Parallel-Distributed Model Deformation in the Fingertips for Stable Grasping and Object Manipulation

1Facultad de Ingeniería y Ciencias Aplicadas, Universidad de los Andes, Av. San Carlos de Apoquindo 2200, Las Condes, Santiago, Chile
2Departamento de Ingeniería Eléctrica, Universidad de Chile, Av. Tupper 2007, Santiago, Chile

Received 27 April 2012; Revised 13 July 2012; Accepted 25 July 2012

Academic Editor: J. Rodellar

Copyright © 2012 R. García-Rodríguez and G. Díaz-Rodríguez. This is an open access article distributed under the Creative Commons Attribution License, which permits unrestricted use, distribution, and reproduction in any medium, provided the original work is properly cited.

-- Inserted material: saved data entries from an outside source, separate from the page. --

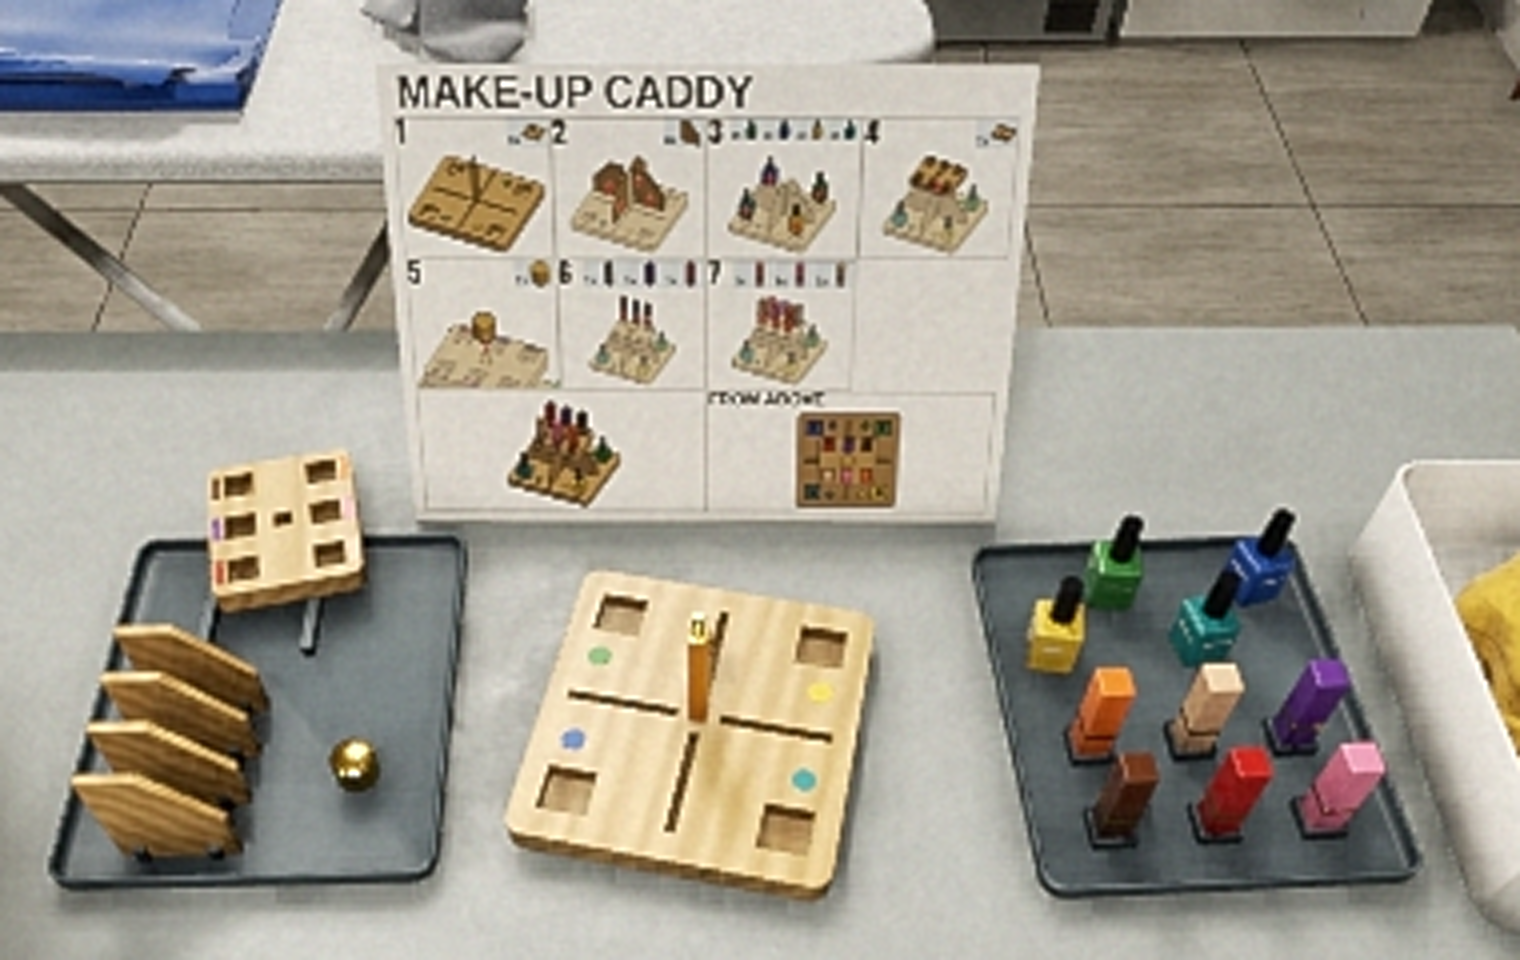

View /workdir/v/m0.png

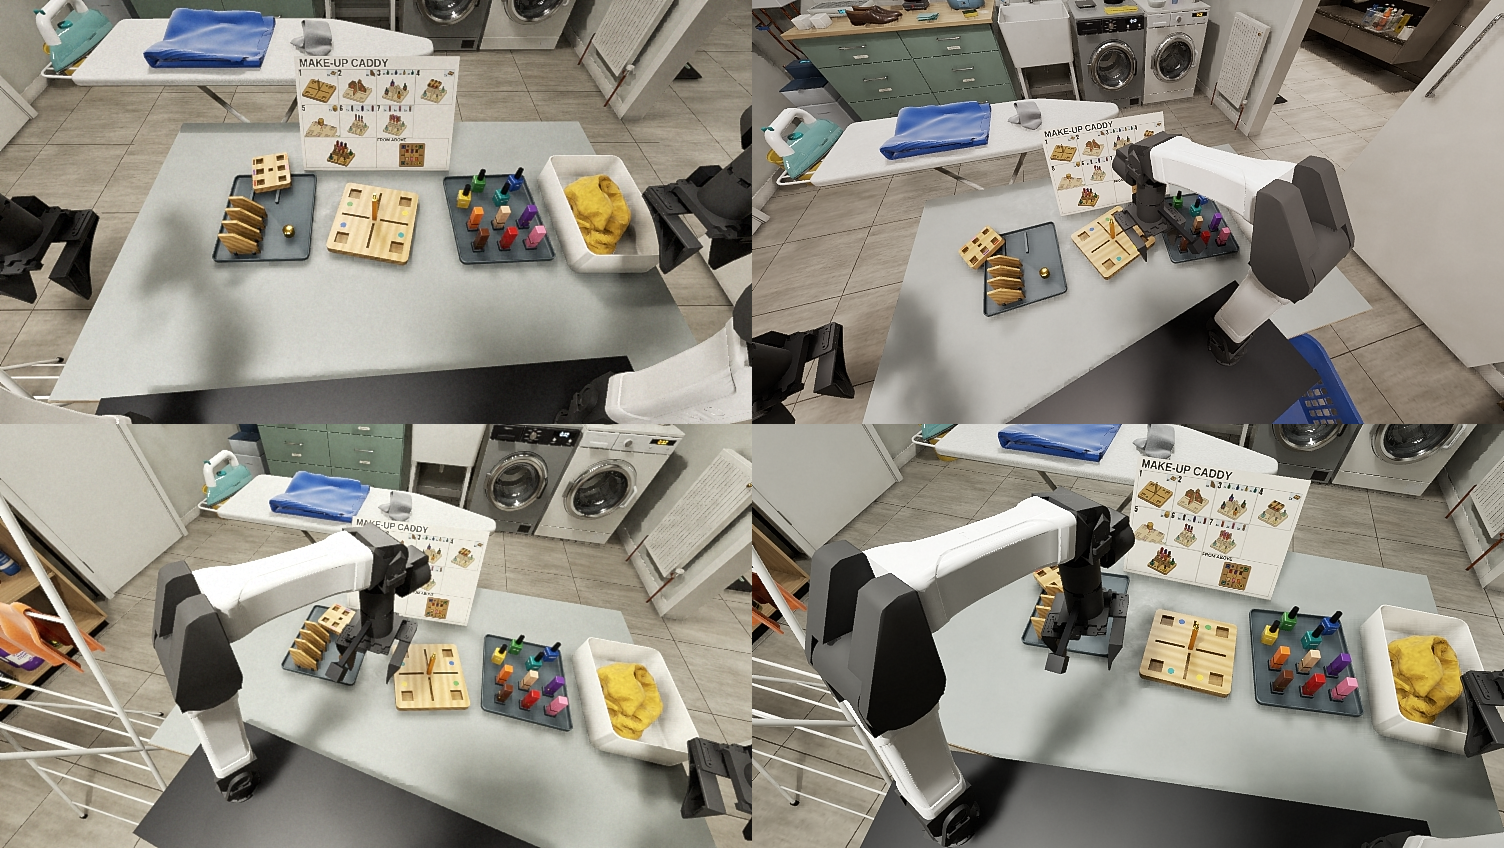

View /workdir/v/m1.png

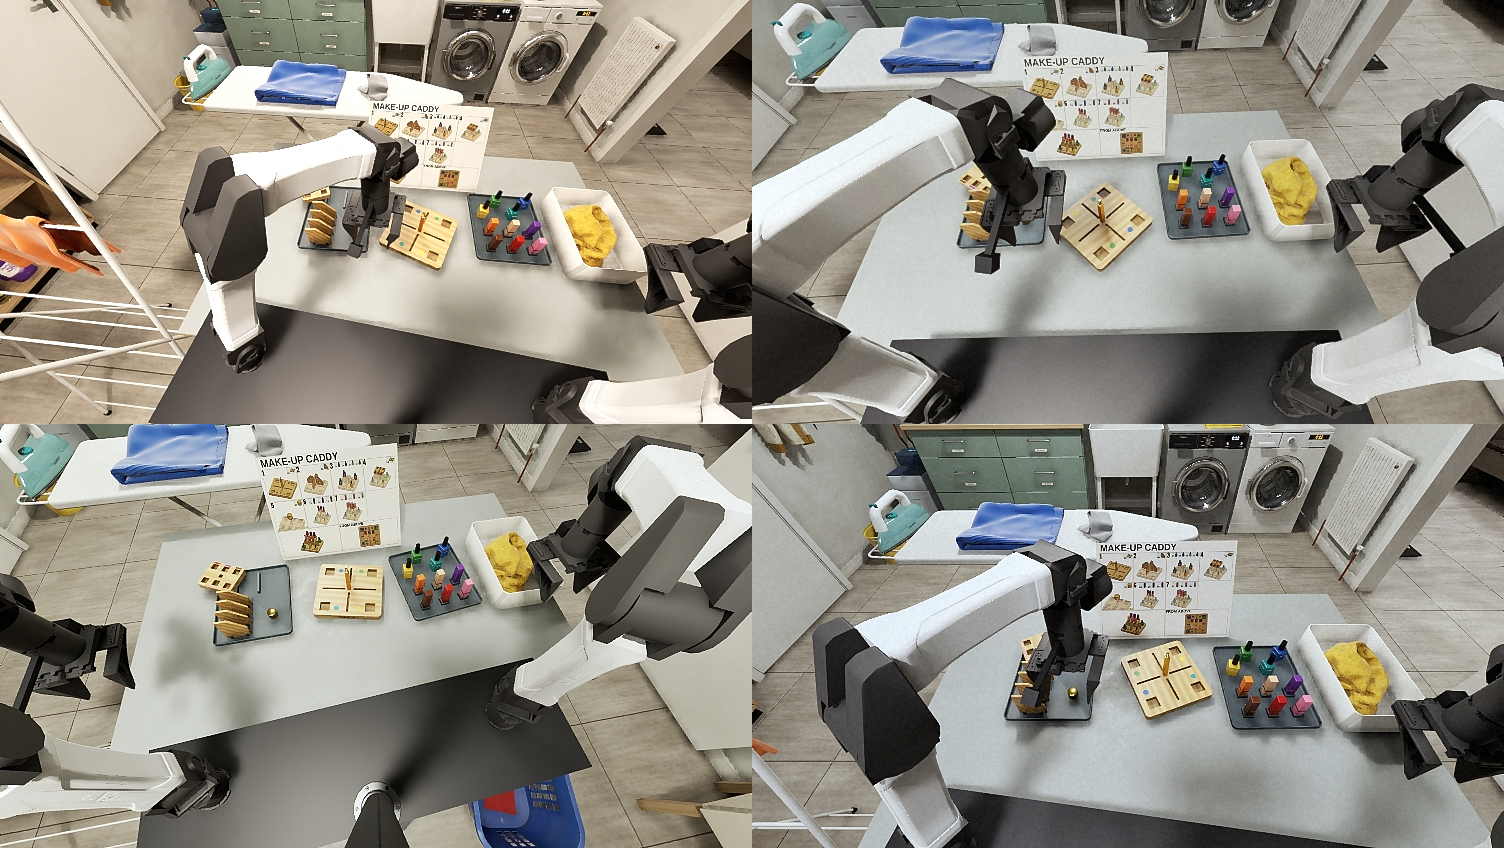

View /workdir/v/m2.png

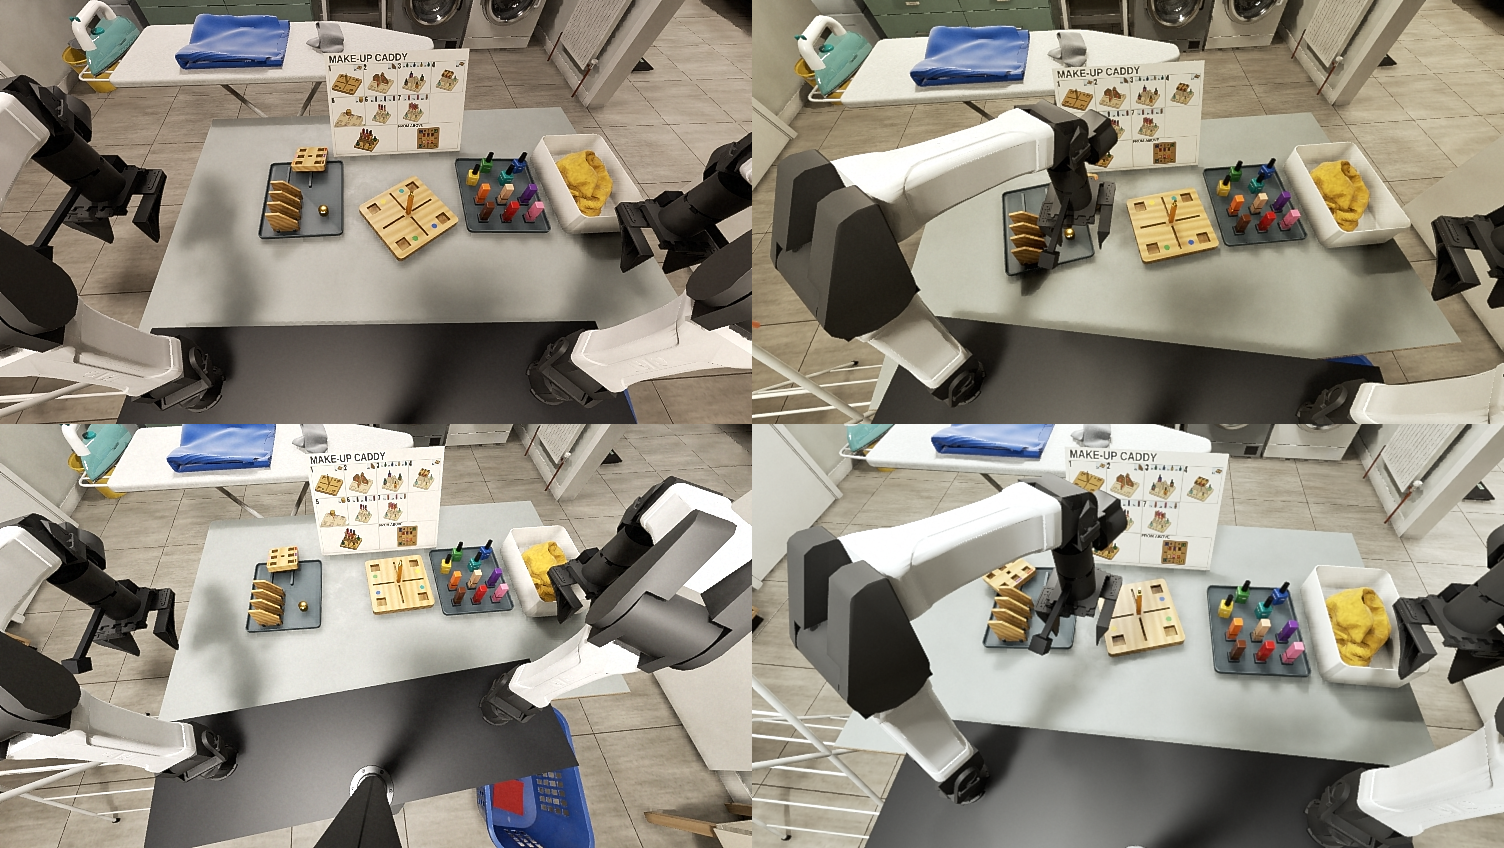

The study on the human grip has inspired to the robotics over the past decades, which has resulted in performance improvements of robotic hands. However, current robotic hands do not have the enough dexterity to execute complex tasks. Recognizing this fact, the soft fingertips with hemispherical shape and deformation models have renewed attention of roboticists. A high-friction contact to prevent slipping and the rolling contribution between the object and fingers are some characteristics of the soft fingertips which are useful to improve the grasping stability. In this paper, the parallel distributed deformation model is used to present the dynamical model of the soft tip fingers with n-degrees of freedom. Based on the joint angular positions of the fingers, a control scheme that fuses a stable grasping and the object manipulation into a unique control signal is proposed. The force-closure conditions are defined to guarantee a stable grasping and the boundedness of the closed-loop signals is proved. Furthermore, the convergence of the contact force to its desired value is guaranteed, without any information about the radius of the fingertip. Simulation results are provided to visualize the stable grasping and the object manipulation, avoiding the gravity effect.